Le rôle mobilisateur des hauts responsables du monde des affaires est tout aussi important. Pour participer plus pleinement à l’économie mondiale, les pays en développement doivent avant tout bénéficier des mesures suivantes :


•     Un allègement plus rapide et plus généreux de la dette;


•     Une augmentation de l’aide publique au développement, qui vise tout particulièrement à attirer davantage d’investissements dans les pays pauvres;


•     Et l’ouverture totale des marchés des pays riches aux produits des pays pauvres.


Ces rôles sociaux plus larges de partenaire et de force mobilisatrice sont relativement nouveaux pour les grandes entreprises, mais ils ne peuvent plus être considérés comme distincts des pratiques habituelles du monde des affaires ni être réduits à une question de philanthropie.
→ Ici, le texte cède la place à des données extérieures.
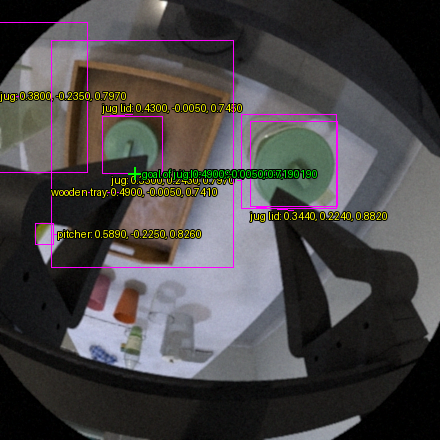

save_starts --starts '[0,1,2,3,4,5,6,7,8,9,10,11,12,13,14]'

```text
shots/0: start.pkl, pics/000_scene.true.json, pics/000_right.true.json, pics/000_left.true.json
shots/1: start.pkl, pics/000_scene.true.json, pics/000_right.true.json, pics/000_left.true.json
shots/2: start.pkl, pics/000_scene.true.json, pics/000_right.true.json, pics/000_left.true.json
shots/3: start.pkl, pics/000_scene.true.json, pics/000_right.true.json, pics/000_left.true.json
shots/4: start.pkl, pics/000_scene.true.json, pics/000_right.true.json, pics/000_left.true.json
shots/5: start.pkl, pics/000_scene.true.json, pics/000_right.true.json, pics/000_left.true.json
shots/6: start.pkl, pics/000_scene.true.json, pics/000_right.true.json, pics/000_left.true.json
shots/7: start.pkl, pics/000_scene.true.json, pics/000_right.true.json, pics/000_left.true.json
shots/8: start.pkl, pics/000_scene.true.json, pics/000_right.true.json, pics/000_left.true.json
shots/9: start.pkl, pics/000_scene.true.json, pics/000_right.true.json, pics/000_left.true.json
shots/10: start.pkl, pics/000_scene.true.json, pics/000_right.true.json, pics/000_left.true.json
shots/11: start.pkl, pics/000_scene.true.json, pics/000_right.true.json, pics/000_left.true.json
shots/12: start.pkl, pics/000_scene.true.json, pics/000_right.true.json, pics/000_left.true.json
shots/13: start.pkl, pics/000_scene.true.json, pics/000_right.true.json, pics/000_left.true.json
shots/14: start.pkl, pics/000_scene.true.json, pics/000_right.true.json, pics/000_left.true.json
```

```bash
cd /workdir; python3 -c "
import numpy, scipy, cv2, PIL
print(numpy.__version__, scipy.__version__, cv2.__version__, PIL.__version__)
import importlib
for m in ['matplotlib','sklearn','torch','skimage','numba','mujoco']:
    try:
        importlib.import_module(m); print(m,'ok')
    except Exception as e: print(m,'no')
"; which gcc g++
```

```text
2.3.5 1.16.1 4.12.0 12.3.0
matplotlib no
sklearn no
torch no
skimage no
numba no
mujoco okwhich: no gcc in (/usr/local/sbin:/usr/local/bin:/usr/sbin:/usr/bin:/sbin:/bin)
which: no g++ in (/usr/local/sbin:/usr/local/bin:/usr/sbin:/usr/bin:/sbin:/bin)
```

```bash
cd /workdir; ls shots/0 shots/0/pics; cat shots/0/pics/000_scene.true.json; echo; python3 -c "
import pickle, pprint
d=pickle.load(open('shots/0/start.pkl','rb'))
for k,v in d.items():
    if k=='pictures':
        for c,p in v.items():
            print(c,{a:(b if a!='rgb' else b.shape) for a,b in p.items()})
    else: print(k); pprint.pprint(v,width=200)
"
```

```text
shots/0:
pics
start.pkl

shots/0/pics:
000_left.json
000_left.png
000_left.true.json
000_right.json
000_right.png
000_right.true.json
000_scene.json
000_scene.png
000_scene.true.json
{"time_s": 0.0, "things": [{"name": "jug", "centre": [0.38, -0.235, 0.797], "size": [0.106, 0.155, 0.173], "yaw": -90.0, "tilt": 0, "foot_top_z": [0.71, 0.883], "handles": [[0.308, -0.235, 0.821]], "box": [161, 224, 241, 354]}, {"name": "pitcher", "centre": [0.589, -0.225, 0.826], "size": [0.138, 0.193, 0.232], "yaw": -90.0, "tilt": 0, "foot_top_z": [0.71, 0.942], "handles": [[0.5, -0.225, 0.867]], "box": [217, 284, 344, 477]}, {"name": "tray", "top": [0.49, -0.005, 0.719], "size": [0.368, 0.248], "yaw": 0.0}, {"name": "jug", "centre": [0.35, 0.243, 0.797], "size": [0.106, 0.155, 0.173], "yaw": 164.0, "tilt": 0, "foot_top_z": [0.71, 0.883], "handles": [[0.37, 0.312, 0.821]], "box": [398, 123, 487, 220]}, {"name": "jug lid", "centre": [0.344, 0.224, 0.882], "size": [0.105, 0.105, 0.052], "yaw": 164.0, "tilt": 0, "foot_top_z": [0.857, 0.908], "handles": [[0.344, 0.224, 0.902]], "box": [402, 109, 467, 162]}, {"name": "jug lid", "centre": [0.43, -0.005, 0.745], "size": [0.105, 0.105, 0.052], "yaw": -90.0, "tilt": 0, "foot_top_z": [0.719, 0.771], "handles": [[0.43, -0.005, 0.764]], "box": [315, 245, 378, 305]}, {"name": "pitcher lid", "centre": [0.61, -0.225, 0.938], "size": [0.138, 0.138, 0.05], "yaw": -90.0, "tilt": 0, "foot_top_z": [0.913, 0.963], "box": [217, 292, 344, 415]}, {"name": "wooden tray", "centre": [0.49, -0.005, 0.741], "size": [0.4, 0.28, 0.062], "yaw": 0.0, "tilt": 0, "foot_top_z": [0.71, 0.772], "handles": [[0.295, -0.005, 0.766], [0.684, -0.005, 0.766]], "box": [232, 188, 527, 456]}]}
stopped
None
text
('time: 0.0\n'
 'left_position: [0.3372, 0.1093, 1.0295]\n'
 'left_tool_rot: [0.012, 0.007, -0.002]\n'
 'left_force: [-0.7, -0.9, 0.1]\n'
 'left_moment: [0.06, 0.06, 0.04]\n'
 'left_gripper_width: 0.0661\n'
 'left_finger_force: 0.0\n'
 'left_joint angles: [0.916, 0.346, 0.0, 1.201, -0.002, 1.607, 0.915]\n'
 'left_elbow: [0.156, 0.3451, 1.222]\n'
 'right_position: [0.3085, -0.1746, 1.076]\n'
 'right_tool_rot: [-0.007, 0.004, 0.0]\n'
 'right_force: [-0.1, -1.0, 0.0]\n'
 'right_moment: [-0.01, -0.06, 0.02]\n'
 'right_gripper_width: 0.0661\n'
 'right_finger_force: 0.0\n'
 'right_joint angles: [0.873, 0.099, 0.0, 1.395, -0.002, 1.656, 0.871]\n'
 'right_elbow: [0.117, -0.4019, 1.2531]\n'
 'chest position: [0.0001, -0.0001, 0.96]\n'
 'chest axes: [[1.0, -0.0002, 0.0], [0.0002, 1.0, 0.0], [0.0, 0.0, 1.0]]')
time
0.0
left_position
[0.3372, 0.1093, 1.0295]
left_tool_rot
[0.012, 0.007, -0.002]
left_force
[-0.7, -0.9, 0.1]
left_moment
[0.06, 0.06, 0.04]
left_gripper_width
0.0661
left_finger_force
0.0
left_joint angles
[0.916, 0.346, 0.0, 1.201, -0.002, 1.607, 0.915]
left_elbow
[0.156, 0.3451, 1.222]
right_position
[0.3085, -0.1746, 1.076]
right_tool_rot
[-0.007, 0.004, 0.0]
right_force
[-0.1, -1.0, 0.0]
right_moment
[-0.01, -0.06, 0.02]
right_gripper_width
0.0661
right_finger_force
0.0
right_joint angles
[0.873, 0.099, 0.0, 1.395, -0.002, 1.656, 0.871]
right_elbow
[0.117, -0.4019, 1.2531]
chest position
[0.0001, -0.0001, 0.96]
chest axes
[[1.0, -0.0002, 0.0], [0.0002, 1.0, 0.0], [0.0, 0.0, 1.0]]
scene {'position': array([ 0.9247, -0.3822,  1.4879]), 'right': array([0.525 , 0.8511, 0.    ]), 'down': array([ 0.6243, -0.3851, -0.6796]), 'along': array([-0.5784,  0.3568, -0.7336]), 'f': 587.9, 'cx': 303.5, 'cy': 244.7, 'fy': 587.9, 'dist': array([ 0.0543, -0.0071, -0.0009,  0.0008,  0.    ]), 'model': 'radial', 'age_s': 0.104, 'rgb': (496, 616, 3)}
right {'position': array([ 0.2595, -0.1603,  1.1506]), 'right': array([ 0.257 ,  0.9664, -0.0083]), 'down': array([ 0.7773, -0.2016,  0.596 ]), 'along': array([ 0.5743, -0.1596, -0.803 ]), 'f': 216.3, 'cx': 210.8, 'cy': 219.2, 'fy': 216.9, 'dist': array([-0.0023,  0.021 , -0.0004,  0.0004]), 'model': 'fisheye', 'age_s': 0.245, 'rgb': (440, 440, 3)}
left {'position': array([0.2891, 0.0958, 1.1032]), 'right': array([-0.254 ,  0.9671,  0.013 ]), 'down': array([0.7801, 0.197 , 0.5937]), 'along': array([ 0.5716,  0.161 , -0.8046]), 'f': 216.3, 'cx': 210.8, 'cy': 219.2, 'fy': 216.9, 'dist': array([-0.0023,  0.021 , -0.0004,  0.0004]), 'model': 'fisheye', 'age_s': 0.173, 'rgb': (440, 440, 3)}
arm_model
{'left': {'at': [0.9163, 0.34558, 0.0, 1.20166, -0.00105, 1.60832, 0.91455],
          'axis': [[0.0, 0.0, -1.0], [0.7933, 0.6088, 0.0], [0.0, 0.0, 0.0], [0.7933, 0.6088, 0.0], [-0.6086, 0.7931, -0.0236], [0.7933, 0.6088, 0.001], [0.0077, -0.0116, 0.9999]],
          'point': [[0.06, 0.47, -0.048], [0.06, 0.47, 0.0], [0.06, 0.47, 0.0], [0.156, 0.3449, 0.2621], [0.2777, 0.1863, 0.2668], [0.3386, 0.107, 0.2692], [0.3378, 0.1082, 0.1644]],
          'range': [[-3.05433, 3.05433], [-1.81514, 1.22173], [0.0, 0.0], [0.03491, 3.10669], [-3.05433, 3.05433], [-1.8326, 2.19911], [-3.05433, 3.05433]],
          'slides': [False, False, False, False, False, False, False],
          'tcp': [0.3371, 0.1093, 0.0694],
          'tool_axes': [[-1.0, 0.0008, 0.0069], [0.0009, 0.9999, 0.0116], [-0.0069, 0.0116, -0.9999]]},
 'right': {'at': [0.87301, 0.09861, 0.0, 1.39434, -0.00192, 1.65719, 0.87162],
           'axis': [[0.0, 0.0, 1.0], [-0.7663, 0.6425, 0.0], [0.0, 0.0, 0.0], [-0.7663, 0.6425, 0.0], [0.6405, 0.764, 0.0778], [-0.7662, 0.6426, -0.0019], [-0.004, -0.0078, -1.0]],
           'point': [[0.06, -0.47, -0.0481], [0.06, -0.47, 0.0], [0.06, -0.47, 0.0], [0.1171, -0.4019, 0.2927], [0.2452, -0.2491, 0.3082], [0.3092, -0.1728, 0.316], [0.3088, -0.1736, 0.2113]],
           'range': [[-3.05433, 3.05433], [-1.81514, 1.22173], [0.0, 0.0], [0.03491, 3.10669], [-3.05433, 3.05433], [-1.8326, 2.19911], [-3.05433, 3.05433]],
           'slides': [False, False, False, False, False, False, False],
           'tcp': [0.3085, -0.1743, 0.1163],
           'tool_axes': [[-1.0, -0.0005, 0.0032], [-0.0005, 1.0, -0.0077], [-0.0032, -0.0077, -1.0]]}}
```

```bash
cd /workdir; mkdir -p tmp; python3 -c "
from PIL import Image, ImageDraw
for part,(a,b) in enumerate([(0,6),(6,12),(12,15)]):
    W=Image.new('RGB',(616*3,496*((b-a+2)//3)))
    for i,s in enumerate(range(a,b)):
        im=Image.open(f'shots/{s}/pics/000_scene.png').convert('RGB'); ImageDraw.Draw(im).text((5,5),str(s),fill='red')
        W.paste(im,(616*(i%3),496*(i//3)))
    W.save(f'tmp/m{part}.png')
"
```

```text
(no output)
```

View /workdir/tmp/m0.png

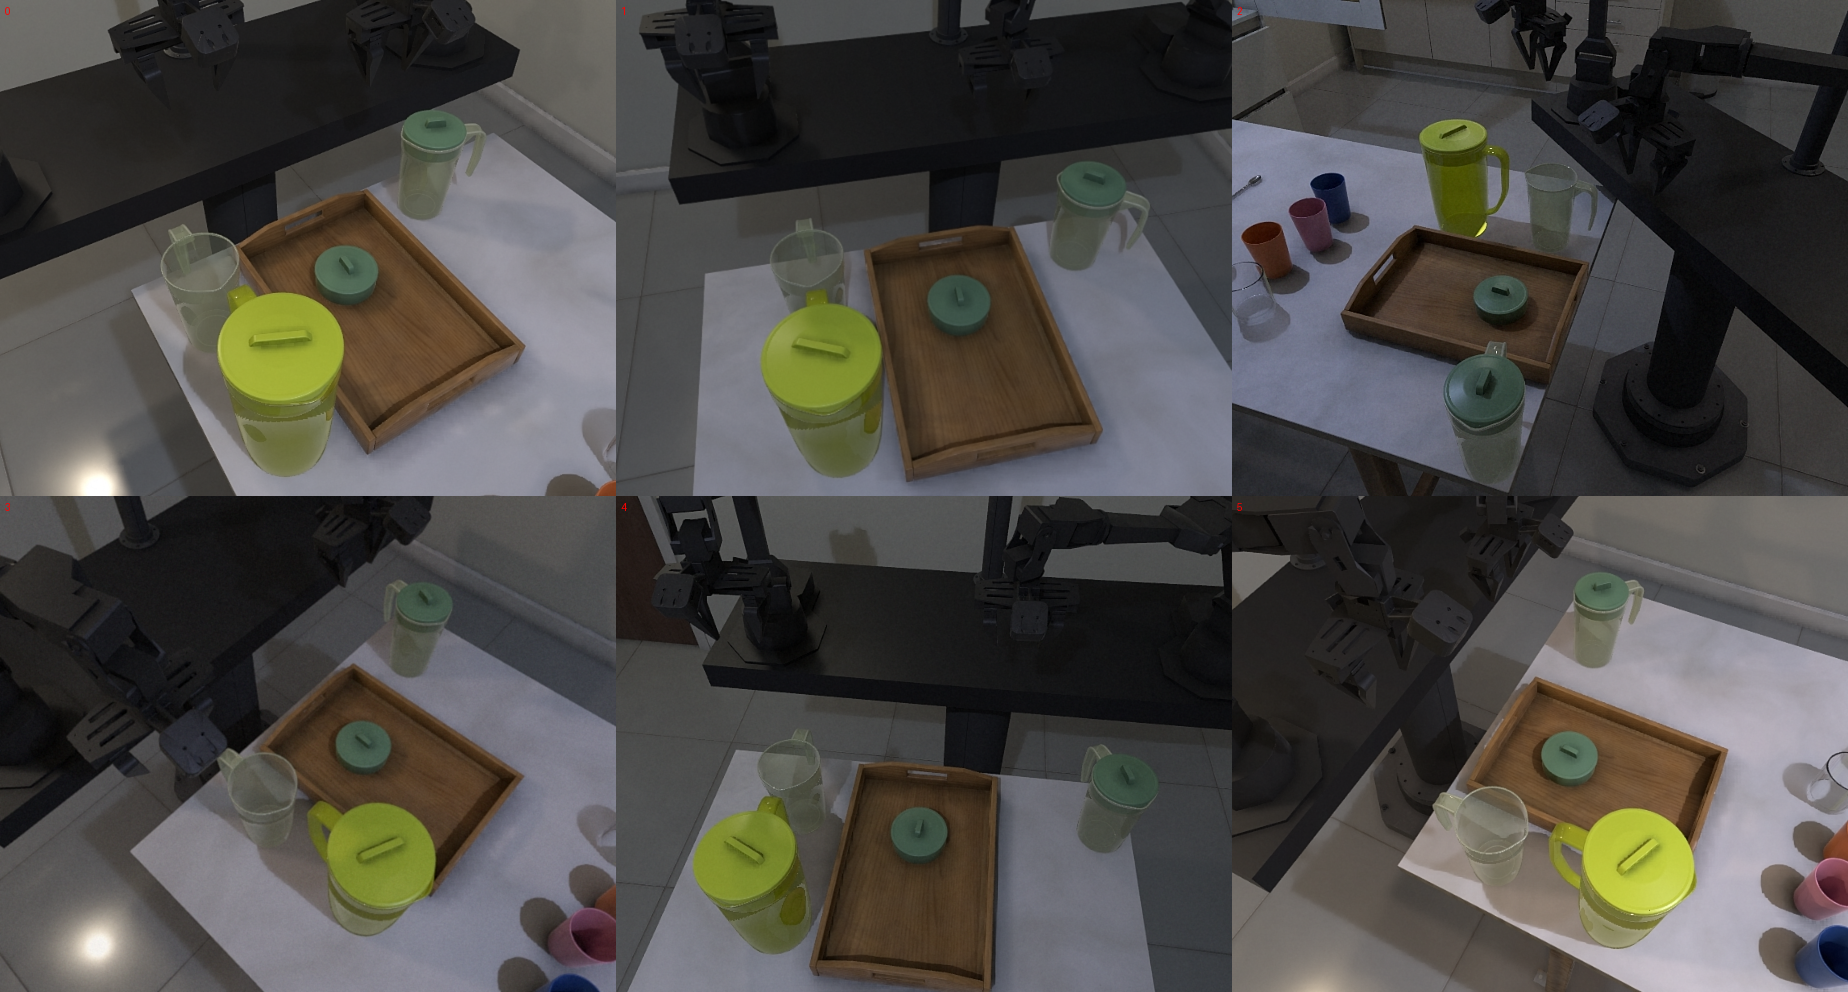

Les entreprises sont en train de prendre conscience du fait que la mondialisation des marchés doit avoir pour pendant la mondialisation de la notion de responsabilité sociale des sociétés et sa mise en pratique. Et elles s’aperçoivent de plus en plus qu’en fin de compte, en faisant le bien elles font aussi des profits.


En d’autres termes, pour remédier à la fragilité de la mondialisation dont j’ai déjà parlé - laquelle remet directement en cause la conception que se font les entreprises de leur intérêt propre - il faut que vous acceptiez non seulement les possibilités que vous offre la mondialisation, mais aussi que vous assumiez les obligations qui en découlent.


De fait, vous tous, représentants du monde des affaires aussi bien que des organisations de la société civile, vous devez prendre conscience du fait que vous êtes à l’avant-garde du processus qui conduira à l’avènement de la société mondiale de demain, dans laquelle les marchés doivent certes être ouverts mais doivent aussi obéir à des règles fondées sur des valeurs communes et sur la solidarité mondiale. Vous êtes les premiers vrais citoyens du monde, et de vos actions et de votre mobilisation dépendent le sens que prendra cette expression et la possibilité qu’auront tous les êtres humains, riches ou pauvres, de bénéficier des avantages de la mondialisation.


Pour ce faire, mes amis, vous pouvez compter sur mon soutien sans réserve ainsi que sur celui de l’Organisation des Nations Unies!